Analysis of 27 vascular-related proteins reveals that NT-proBNP is a potential biomarker for Alzheimer's disease and mild cognitive impairment: a pilot-study

Abstract

Alzheimer's disease (AD) is a severe neurodegenerative disease. Cerebrovascular changes often accompany AD-related pathology. Despite a considerable progress in the diagnostic accuracy of AD, no blood biomarkers have been established so far. The aim of the present study was to search for changes in plasma levels of 27 vascular-related proteins of healthy controls, patients with mild cognitive impairment (MCI) and AD. In a sample of 80 participants we showed that out of these 27 proteins, six proteins were slightly changed (up to 1.5×) in AD (alpha2-macroglobulin, apolipoprotein-A1, plasminogen activator inhibitor, RAGE, Tissue Inhibitors of Metalloproteinases-1 and Trombospondin-2) and one marker (serum amyloid A) was enhanced up to 6× but with a very high variance. However, N-terminal pro-brain natriuretic peptide (NT-proBNP) was significantly enhanced both in MCI and AD patients (1.9×). In a second analysis of a sample of 110 subjects including younger healthy controls, we confirmed that NT-proBNP has the potential to be a stable candidate protein for both diagnosis and AD disease progression.

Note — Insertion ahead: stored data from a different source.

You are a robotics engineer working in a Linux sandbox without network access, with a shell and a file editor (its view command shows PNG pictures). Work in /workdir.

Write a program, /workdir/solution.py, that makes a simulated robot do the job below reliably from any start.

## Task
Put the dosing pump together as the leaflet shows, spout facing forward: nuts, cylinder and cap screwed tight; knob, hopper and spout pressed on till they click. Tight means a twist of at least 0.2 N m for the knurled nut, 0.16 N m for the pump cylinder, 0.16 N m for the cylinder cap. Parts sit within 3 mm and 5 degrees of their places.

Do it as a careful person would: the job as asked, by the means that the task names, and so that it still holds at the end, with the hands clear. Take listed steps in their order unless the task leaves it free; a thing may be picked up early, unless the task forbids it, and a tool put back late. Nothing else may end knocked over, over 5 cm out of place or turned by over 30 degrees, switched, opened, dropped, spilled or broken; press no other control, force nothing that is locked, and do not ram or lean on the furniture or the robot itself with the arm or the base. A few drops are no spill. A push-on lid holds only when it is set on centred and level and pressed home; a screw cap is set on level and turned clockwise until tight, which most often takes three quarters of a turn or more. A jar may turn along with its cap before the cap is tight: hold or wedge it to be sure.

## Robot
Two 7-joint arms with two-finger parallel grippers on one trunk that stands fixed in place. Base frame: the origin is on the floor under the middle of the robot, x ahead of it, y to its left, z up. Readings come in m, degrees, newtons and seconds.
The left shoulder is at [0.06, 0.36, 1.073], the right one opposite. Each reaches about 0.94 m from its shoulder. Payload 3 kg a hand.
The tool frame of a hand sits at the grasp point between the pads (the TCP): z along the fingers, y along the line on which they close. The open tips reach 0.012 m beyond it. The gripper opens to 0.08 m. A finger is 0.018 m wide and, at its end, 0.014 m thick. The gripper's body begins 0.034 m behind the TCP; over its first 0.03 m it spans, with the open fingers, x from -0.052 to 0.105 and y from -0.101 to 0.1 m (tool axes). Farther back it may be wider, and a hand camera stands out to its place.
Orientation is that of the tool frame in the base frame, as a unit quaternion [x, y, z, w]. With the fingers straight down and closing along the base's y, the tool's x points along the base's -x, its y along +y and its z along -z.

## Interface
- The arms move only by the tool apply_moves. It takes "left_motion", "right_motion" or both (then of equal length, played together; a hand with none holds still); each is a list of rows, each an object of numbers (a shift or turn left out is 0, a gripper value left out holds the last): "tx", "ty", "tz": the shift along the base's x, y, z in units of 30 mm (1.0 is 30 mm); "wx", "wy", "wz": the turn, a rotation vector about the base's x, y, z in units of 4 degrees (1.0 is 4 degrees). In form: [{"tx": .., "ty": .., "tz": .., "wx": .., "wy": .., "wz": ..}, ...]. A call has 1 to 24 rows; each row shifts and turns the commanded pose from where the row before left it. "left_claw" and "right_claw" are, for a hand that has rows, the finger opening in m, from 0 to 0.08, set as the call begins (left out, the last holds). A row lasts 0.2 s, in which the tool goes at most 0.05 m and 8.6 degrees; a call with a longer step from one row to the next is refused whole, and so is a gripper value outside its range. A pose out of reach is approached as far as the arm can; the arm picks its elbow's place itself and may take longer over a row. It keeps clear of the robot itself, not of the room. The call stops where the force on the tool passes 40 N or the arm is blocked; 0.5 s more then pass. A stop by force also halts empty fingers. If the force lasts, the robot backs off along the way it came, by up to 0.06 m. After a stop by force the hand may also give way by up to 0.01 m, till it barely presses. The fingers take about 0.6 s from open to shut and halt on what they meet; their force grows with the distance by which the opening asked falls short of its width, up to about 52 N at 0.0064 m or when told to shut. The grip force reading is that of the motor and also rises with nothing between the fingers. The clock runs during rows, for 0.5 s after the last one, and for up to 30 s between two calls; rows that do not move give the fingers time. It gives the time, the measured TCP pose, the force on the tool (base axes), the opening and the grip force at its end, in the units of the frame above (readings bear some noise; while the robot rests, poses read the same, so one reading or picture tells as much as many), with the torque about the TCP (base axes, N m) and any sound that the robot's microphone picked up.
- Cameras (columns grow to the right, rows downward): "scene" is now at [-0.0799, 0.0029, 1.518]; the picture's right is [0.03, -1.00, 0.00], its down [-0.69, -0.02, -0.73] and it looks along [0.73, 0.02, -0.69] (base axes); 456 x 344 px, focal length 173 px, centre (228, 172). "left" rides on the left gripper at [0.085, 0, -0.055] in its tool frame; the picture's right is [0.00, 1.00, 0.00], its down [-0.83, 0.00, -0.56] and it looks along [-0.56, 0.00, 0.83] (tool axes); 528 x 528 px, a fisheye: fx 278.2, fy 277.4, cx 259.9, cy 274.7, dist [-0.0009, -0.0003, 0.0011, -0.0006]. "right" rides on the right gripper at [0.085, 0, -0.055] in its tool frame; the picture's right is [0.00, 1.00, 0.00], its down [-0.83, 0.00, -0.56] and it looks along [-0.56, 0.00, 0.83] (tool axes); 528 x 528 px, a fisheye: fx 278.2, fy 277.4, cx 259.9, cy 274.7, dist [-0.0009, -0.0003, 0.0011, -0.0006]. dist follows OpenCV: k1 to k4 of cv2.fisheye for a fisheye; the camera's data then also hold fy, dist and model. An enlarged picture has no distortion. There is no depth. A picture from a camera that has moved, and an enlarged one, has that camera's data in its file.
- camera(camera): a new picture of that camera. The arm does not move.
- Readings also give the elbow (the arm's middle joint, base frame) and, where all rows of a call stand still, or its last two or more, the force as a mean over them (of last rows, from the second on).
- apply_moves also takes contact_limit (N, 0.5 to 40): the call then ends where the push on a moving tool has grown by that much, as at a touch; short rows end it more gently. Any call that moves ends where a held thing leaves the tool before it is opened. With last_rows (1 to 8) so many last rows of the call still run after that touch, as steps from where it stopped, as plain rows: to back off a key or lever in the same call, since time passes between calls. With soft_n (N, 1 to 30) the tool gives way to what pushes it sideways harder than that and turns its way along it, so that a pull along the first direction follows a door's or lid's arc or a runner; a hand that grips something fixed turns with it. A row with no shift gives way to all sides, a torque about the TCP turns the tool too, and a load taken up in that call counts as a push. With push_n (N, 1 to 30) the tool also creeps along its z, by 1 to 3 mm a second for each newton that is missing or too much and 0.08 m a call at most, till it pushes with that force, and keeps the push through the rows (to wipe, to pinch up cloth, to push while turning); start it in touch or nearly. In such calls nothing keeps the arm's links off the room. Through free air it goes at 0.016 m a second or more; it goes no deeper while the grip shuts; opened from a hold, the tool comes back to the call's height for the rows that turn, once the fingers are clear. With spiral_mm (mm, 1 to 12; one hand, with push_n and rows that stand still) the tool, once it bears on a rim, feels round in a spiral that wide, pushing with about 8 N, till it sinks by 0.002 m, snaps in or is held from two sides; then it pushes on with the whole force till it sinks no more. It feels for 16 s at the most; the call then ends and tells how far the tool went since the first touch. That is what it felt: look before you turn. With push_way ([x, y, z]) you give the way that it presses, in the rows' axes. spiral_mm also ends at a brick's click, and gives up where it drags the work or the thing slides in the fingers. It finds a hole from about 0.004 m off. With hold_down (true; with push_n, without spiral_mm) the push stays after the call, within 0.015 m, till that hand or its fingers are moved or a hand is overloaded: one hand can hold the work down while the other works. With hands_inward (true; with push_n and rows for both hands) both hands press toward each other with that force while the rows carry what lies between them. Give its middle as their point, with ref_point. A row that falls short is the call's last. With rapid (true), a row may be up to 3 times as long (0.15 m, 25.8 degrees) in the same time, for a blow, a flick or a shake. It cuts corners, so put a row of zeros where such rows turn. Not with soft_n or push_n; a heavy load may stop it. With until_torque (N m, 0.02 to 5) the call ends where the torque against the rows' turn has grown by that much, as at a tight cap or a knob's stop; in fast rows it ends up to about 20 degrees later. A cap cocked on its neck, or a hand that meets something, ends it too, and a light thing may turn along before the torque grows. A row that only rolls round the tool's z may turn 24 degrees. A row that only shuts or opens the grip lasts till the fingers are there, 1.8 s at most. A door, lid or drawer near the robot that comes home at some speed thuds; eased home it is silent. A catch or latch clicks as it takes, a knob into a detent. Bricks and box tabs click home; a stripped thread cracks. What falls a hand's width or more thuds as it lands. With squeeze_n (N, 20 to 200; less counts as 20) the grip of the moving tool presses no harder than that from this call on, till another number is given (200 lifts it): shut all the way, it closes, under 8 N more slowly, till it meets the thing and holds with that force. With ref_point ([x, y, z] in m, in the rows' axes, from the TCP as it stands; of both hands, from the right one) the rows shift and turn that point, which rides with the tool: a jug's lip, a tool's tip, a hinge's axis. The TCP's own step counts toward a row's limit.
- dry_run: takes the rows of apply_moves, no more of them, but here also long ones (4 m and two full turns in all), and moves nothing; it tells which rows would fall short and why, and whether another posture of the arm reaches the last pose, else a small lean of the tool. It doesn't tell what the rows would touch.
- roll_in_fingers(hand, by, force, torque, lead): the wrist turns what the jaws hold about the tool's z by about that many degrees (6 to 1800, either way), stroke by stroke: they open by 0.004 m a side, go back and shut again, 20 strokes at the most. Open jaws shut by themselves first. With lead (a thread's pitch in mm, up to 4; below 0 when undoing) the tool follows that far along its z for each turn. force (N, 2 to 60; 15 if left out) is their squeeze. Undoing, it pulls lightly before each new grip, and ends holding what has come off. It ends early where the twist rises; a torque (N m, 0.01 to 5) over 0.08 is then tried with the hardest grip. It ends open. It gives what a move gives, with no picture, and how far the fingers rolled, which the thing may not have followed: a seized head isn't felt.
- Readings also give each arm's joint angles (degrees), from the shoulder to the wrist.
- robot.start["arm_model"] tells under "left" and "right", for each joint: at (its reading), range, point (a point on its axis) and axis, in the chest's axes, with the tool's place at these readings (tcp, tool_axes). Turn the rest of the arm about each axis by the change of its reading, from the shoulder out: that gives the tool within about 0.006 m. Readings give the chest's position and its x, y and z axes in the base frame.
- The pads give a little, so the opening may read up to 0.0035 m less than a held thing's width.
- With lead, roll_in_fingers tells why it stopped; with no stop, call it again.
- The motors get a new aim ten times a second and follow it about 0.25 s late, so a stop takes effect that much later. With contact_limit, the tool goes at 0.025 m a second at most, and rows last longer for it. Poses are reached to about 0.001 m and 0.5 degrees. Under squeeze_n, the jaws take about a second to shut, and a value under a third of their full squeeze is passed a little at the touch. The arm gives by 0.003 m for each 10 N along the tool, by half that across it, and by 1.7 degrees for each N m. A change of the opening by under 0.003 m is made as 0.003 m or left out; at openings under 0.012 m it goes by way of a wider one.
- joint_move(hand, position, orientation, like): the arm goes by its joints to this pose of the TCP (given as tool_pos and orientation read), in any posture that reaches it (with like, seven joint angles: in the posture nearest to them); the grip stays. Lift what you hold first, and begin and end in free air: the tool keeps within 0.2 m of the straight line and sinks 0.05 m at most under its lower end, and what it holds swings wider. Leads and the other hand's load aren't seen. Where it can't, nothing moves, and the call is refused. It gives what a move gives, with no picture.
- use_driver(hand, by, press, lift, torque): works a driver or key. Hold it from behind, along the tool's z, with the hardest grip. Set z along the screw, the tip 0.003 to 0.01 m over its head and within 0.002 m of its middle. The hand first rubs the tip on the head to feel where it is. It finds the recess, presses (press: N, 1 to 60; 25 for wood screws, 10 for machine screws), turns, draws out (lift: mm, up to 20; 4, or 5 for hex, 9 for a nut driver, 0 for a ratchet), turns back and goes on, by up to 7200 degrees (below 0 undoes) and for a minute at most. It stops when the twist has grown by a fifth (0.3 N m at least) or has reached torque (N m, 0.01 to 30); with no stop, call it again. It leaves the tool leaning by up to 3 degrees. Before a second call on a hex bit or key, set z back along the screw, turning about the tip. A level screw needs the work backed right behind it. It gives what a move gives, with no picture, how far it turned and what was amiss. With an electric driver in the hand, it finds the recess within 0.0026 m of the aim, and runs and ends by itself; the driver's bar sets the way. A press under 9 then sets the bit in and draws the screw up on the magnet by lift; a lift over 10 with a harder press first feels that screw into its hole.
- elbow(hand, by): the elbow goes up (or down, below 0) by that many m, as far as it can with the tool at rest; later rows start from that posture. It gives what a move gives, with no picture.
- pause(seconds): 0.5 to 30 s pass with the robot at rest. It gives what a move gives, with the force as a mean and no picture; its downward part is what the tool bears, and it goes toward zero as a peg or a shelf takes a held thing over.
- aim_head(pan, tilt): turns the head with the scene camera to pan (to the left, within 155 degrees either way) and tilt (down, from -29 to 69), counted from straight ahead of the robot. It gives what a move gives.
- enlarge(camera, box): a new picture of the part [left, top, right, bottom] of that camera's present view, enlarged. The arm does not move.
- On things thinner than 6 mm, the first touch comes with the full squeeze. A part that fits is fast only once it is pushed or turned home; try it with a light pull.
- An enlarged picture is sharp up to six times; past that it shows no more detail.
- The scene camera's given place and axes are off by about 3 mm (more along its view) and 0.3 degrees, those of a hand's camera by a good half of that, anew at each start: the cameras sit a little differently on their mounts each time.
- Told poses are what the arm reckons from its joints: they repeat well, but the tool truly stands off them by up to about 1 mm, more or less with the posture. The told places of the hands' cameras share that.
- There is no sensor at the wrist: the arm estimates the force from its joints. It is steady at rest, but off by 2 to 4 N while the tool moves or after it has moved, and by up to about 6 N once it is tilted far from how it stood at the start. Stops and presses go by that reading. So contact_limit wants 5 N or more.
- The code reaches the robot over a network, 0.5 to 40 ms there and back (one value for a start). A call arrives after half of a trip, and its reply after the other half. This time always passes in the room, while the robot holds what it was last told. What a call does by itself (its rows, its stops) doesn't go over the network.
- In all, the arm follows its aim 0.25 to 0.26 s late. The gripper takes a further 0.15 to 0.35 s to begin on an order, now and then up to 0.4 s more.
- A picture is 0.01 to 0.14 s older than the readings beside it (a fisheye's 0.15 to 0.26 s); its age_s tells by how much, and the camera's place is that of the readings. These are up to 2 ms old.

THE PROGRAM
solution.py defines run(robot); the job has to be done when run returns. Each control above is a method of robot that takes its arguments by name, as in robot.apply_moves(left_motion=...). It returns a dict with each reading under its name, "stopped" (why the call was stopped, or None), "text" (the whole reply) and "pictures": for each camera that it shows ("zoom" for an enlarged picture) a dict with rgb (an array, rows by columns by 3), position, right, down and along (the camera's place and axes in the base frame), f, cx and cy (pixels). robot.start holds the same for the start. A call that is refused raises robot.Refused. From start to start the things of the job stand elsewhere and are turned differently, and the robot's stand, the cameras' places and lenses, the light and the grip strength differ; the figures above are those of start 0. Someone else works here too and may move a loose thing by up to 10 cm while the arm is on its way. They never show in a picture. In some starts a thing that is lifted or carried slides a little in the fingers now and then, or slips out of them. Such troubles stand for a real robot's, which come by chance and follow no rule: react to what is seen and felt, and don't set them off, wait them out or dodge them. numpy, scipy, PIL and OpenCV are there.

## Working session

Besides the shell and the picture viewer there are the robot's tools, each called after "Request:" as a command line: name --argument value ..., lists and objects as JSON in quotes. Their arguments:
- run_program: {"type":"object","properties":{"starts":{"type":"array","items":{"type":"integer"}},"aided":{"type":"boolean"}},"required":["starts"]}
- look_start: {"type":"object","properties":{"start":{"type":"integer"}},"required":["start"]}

Keywords: Alzheimer; Biomarker; Diagnosis; Mild cognitive impairment; Multiplex ELISA; NT-proBNP; Plasma.

Fig. 1

Plasma NT-proBNP levels of young healthy controls (yCo), old controls (oCo), patients with mild cognitive impairment (MCI) and Alzheimer’s disease (AD); see Table 1. Statistical analysis was performed by one way ANOVA with a subsequent Fisher PLSD posthoc test. Values in parenthesis give the number of analyzed subjects.

Fig. 2

Yearly conversion rates for plasma NT-proBNP levels from controls to mild cognitive impairment (CO to MCI) and MCI to Alzheimer’s disease (MCI to AD), as well as yearly changes in stable MCI (MCI–MCI) and stable AD (AD–AD). Values are given as mean ± SEM. The number in parenthesis gives the number of follow up patients. The groups were statistically compared against CO-MCI using one way ANOVA and a Fisher LSD posthoc test (*p < 0.05).

Fig. 3

(A) ROC curve based on NT-proBNP plasma levels for MCI patients vs. controls. (B) ROC curve based on NT-proBNP plasma levels for patients with Alzheimer dementia vs. controls.